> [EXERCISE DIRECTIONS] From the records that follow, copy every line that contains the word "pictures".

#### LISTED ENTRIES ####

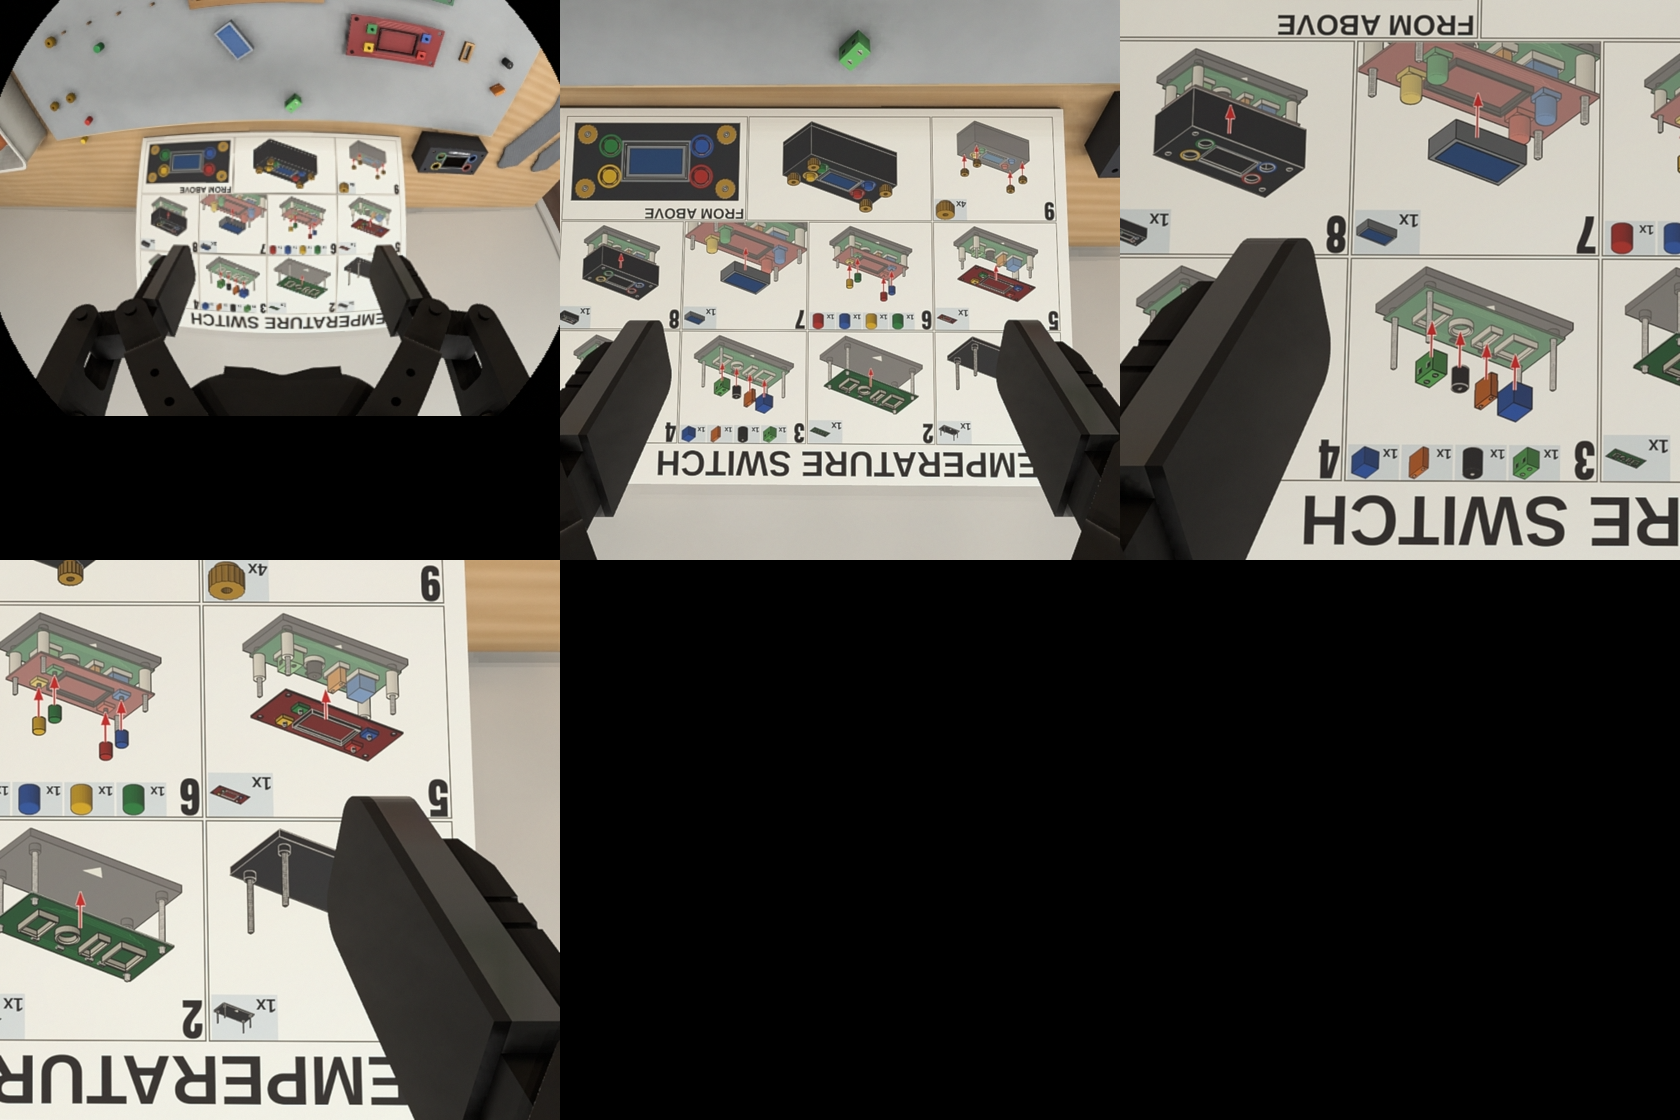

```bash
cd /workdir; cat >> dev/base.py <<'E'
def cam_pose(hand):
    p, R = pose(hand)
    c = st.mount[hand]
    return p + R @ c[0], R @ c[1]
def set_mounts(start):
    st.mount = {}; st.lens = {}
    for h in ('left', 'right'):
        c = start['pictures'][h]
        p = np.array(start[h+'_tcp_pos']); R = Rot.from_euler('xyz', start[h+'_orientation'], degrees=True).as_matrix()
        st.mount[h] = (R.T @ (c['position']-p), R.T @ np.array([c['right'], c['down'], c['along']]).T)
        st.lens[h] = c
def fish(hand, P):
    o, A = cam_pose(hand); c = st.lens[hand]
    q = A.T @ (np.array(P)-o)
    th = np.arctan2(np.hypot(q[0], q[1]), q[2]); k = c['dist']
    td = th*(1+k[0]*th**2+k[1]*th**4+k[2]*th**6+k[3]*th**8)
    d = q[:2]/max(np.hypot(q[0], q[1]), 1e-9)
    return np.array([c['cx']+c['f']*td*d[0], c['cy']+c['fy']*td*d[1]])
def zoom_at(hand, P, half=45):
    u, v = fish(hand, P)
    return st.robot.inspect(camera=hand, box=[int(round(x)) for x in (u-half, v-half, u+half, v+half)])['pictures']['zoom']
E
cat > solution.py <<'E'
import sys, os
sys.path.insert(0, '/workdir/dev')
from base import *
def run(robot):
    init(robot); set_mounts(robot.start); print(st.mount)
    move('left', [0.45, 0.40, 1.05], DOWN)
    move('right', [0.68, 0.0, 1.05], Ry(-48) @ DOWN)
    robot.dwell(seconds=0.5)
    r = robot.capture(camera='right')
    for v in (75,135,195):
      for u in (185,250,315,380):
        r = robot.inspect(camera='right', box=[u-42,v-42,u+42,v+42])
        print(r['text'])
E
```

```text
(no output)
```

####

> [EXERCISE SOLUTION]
        c = start['pictures'][h]
    return st.robot.inspect(camera=hand, box=[int(round(x)) for x in (u-half, v-half, u+half, v+half)])['pictures']['zoom']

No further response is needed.